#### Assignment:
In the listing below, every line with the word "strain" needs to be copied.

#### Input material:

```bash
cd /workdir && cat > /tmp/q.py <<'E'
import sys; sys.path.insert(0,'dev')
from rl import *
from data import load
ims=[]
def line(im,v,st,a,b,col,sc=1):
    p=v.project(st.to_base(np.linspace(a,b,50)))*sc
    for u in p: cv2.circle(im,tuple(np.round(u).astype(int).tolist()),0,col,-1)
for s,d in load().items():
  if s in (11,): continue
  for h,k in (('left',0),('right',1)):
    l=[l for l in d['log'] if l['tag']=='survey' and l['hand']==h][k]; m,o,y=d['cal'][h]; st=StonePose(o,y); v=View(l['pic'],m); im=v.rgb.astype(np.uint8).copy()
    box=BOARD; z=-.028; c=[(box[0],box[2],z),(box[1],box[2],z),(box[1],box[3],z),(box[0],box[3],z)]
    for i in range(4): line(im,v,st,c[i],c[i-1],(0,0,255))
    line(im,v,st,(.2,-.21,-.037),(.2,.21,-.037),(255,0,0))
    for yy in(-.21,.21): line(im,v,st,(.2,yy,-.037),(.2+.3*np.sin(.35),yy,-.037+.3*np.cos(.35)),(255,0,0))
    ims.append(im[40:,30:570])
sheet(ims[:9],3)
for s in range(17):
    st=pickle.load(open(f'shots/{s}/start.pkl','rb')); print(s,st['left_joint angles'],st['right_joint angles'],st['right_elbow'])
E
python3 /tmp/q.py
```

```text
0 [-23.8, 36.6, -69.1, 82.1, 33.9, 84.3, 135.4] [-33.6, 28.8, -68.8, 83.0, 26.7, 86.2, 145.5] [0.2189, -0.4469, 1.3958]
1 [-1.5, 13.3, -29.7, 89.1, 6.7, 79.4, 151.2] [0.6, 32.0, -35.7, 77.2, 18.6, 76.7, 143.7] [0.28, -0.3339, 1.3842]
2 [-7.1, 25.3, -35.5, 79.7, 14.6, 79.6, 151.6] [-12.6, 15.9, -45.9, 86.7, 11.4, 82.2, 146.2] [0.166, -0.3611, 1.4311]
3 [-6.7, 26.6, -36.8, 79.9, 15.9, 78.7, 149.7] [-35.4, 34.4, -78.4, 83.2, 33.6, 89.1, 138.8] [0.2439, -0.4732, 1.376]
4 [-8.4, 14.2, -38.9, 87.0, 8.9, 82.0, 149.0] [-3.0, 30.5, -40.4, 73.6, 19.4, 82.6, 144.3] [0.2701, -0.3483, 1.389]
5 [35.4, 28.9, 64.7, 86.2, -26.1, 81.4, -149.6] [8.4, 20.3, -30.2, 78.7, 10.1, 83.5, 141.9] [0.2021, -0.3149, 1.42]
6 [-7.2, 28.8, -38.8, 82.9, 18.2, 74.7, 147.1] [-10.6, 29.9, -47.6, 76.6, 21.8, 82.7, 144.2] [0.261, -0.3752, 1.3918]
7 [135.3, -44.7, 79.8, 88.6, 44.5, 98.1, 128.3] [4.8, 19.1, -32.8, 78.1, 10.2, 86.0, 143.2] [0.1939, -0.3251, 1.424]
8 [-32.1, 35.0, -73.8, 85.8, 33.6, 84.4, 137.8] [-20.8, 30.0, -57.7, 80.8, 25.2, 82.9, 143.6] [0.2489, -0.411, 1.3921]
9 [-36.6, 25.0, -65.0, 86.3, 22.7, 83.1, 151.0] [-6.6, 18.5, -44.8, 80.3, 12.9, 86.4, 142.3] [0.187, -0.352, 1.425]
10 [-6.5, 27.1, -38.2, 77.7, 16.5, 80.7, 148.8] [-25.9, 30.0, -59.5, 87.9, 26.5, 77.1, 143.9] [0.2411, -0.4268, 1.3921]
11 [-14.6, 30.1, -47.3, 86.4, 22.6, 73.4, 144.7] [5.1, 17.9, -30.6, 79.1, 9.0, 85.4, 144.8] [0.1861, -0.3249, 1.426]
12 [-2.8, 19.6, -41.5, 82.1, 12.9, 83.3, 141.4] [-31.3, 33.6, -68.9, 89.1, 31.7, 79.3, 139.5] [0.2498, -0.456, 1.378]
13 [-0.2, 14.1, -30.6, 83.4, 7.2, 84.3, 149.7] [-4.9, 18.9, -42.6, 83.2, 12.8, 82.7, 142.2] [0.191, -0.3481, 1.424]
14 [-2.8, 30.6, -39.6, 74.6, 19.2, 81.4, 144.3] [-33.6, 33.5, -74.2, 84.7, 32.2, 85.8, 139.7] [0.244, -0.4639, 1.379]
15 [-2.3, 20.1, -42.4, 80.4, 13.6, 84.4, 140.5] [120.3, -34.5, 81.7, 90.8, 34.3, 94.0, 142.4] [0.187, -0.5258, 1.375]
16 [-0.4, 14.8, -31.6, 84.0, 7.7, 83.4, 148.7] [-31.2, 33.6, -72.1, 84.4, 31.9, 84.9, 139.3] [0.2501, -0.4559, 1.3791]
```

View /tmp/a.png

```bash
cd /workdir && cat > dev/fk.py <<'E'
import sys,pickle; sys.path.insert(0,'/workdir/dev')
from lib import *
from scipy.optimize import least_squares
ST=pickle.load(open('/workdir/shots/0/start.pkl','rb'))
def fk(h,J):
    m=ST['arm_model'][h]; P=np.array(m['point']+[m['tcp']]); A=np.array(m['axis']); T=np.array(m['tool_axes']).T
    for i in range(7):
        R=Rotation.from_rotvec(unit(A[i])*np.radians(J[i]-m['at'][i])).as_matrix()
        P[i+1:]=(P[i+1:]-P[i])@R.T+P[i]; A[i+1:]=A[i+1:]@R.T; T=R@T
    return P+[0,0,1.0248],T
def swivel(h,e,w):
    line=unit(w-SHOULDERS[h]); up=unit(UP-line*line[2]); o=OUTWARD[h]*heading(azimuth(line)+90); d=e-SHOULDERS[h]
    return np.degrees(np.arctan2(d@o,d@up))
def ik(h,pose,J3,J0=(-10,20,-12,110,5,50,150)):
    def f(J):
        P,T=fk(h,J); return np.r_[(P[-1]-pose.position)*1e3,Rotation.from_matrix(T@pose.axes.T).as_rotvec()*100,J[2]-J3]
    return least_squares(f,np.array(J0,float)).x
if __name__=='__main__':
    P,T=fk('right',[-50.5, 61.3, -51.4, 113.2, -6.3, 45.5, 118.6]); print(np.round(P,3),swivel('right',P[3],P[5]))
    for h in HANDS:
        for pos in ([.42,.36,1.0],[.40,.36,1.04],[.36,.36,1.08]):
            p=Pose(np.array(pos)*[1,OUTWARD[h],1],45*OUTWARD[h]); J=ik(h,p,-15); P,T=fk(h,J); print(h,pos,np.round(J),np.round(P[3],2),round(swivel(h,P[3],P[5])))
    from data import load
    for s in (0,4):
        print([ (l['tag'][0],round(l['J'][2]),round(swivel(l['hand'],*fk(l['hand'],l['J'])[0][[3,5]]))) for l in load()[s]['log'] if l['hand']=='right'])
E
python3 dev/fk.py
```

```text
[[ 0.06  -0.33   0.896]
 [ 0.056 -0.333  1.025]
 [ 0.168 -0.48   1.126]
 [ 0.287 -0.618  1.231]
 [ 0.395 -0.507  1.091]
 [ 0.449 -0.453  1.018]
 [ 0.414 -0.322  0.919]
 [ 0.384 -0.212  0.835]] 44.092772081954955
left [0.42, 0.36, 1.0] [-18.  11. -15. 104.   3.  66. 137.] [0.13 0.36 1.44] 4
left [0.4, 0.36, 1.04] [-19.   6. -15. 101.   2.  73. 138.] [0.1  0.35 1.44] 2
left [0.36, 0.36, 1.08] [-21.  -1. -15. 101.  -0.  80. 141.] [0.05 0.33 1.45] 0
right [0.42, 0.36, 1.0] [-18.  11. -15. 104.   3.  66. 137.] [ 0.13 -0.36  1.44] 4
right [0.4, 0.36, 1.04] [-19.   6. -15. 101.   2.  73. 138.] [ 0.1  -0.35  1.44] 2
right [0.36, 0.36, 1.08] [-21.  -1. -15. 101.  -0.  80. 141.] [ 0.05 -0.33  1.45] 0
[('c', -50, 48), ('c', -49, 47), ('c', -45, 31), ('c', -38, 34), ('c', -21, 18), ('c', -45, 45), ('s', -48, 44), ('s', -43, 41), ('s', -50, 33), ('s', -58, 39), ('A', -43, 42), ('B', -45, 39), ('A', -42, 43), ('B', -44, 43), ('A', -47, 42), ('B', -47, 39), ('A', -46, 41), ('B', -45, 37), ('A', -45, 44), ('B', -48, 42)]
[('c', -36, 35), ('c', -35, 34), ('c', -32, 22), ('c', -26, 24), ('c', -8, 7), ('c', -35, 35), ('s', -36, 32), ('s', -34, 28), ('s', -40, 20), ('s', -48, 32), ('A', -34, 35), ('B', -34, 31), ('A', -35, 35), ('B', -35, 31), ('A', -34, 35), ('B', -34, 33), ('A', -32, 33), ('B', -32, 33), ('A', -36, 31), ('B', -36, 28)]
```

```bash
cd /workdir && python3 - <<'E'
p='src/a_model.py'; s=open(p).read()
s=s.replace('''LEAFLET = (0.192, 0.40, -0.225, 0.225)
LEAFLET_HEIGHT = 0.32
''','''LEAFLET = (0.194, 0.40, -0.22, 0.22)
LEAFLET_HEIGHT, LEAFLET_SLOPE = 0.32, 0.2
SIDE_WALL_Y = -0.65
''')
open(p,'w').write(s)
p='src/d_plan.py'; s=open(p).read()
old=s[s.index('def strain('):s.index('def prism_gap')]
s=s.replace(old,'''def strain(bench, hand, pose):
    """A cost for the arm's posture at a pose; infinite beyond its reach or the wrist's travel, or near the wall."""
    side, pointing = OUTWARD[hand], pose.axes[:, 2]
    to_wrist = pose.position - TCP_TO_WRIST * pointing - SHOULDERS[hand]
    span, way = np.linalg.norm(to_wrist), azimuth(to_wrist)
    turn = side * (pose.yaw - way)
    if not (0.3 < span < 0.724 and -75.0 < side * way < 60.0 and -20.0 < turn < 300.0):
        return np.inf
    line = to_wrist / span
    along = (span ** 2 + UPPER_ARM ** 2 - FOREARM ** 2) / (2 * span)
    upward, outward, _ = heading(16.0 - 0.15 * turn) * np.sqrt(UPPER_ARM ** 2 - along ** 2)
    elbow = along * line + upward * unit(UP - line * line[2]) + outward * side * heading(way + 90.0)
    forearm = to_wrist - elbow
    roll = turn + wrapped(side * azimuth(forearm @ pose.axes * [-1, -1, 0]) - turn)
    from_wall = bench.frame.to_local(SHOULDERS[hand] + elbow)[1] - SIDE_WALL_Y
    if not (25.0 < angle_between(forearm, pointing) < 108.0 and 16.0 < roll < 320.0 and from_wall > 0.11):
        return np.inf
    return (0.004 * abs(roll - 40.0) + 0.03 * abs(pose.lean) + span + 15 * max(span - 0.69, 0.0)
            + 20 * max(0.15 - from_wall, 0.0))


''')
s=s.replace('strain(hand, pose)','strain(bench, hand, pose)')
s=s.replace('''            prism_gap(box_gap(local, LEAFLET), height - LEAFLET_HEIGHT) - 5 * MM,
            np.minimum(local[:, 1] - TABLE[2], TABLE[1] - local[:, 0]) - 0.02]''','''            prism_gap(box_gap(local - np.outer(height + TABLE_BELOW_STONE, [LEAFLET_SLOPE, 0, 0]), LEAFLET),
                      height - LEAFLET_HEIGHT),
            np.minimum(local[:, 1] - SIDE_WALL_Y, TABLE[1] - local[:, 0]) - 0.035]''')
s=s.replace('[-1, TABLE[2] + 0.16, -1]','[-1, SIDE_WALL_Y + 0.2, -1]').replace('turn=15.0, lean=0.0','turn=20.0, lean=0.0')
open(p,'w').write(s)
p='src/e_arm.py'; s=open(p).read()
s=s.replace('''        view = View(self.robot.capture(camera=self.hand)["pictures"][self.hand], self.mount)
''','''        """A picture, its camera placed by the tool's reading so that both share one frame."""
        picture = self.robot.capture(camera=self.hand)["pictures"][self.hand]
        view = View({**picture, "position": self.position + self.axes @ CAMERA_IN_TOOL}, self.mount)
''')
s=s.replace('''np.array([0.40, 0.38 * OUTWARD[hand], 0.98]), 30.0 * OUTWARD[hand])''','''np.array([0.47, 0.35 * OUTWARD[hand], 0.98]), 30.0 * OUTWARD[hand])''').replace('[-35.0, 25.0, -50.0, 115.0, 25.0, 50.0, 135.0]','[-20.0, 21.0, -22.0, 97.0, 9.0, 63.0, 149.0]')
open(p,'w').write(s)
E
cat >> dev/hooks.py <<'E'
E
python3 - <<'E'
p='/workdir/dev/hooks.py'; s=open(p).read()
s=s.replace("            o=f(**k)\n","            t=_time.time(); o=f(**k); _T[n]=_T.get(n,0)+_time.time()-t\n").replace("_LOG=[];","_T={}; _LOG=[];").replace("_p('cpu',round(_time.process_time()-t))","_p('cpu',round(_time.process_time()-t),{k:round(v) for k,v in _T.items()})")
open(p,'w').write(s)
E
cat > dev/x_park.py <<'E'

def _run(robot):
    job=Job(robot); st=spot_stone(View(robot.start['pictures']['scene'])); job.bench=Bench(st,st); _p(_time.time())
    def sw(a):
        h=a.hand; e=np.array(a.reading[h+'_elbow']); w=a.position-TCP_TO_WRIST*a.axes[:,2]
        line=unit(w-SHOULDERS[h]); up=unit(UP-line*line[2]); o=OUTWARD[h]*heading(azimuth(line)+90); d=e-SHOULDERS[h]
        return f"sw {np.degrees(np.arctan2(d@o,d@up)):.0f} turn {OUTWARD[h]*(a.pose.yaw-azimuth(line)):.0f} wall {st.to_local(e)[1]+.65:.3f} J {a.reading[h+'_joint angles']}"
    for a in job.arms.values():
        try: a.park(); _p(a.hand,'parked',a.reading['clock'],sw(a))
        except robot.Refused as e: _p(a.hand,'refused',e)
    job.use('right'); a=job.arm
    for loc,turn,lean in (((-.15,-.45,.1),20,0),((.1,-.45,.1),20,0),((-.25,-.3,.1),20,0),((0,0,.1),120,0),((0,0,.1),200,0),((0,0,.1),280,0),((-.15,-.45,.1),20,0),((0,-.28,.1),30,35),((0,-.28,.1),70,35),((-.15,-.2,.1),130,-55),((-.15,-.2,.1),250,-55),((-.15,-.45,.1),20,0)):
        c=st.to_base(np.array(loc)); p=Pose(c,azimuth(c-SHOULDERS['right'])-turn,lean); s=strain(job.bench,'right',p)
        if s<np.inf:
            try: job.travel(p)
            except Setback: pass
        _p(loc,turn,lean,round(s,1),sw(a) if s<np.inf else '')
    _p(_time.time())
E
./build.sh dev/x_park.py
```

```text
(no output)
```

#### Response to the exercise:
old=s[s.index('def strain('):s.index('def prism_gap')]
s=s.replace(old,'''def strain(bench, hand, pose):
s=s.replace('strain(hand, pose)','strain(bench, hand, pose)')
        c=st.to_base(np.array(loc)); p=Pose(c,azimuth(c-SHOULDERS['right'])-turn,lean); s=strain(job.bench,'right',p)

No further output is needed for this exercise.